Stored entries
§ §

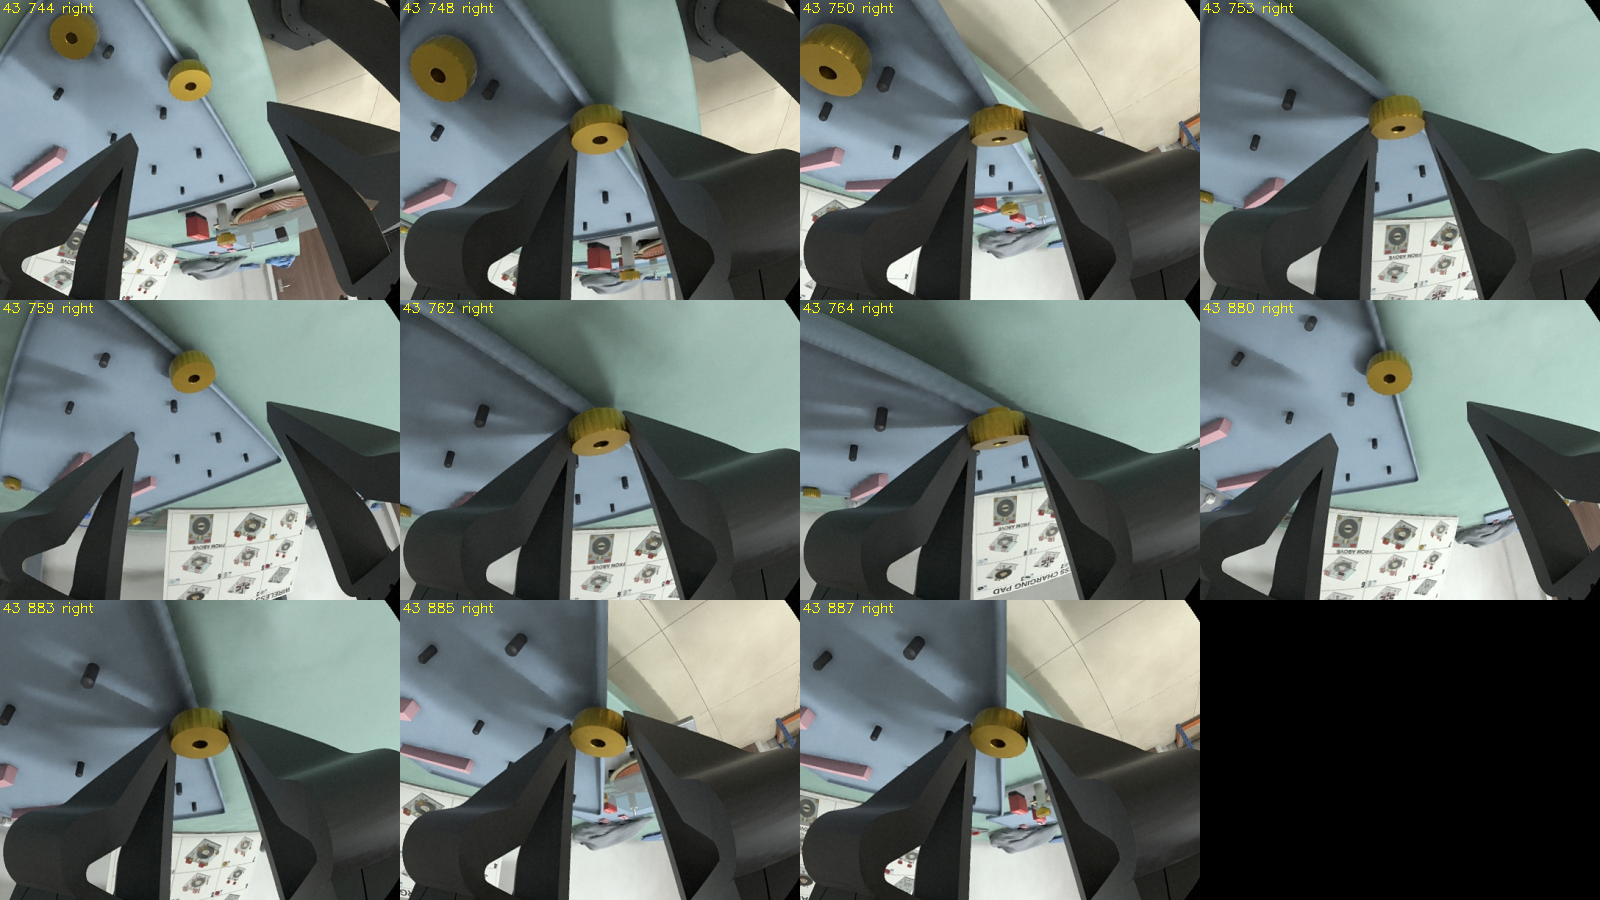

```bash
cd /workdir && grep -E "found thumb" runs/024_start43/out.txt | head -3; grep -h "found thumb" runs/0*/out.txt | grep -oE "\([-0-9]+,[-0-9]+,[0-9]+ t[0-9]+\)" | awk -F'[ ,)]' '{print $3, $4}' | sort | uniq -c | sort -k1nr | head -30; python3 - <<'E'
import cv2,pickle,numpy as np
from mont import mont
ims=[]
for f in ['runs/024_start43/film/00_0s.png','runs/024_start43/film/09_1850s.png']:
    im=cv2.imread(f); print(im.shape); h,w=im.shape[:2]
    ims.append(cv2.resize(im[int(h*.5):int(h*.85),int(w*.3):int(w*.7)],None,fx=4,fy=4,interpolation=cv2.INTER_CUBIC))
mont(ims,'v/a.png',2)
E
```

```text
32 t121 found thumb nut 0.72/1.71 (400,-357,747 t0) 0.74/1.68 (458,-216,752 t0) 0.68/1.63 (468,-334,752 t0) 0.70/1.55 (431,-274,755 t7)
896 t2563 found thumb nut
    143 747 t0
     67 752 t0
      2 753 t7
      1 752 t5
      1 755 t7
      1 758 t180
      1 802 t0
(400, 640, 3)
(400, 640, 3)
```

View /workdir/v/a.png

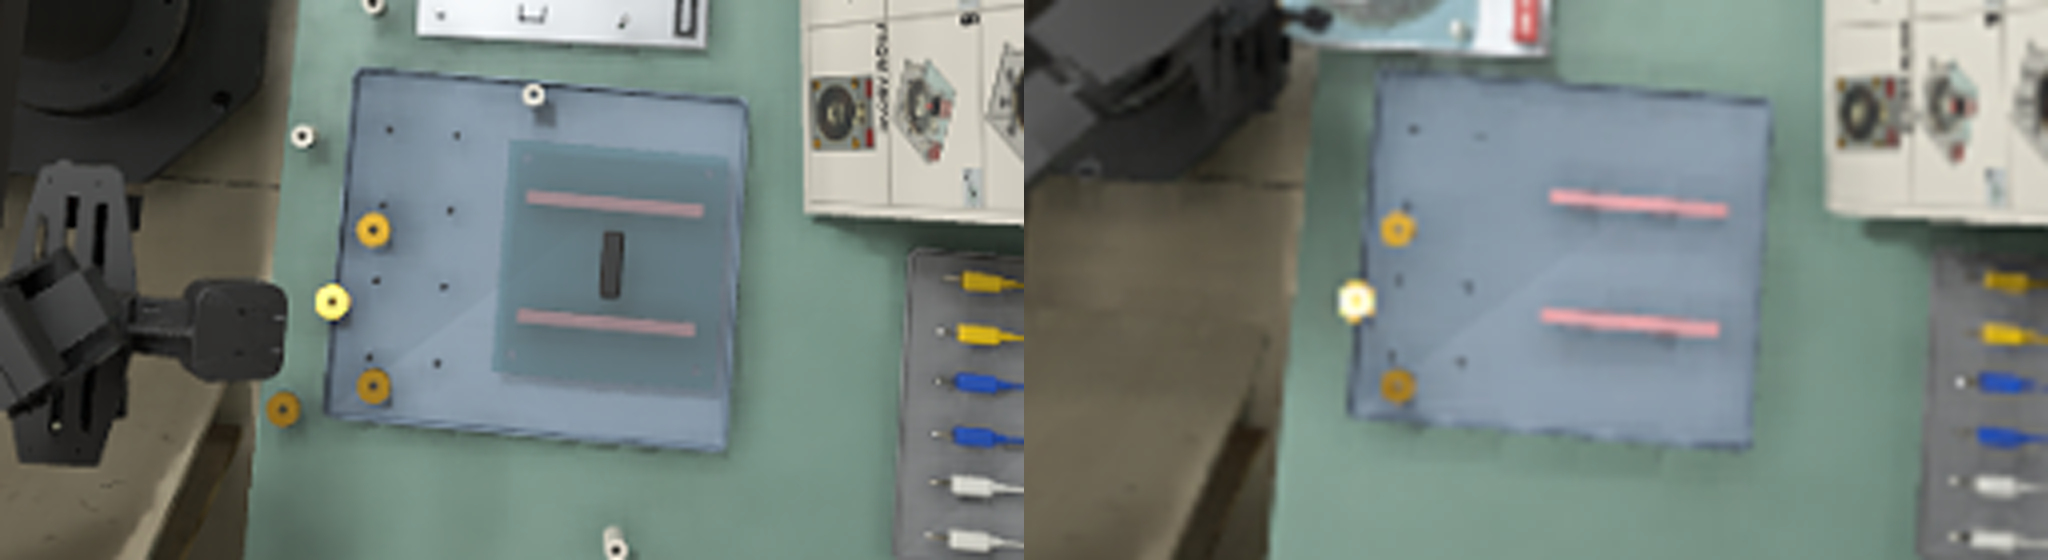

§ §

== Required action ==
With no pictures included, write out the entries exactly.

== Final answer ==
```bash
cd /workdir && grep -E "found thumb" runs/024_start43/out.txt | head -3; grep -h "found thumb" runs/0*/out.txt | grep -oE "\([-0-9]+,[-0-9]+,[0-9]+ t[0-9]+\)" | awk -F'[ ,)]' '{print $3, $4}' | sort | uniq -c | sort -k1nr | head -30; python3 - <<'E'
import cv2,pickle,numpy as np
from mont import mont
ims=[]
for f in ['runs/024_start43/film/00_0s.png','runs/024_start43/film/09_1850s.png']:
    im=cv2.imread(f); print(im.shape); h,w=im.shape[:2]
    ims.append(cv2.resize(im[int(h*.5):int(h*.85),int(w*.3):int(w*.7)],None,fx=4,fy=4,interpolation=cv2.INTER_CUBIC))
mont(ims,'v/a.png',2)
E
```

```text
32 t121 found thumb nut 0.72/1.71 (400,-357,747 t0) 0.74/1.68 (458,-216,752 t0) 0.68/1.63 (468,-334,752 t0) 0.70/1.55 (431,-274,755 t7)
896 t2563 found thumb nut
    143 747 t0
     67 752 t0
      2 753 t7
      1 752 t5
      1 755 t7
      1 758 t180
      1 802 t0
(400, 640, 3)
(400, 640, 3)
```

View /workdir/v/a.png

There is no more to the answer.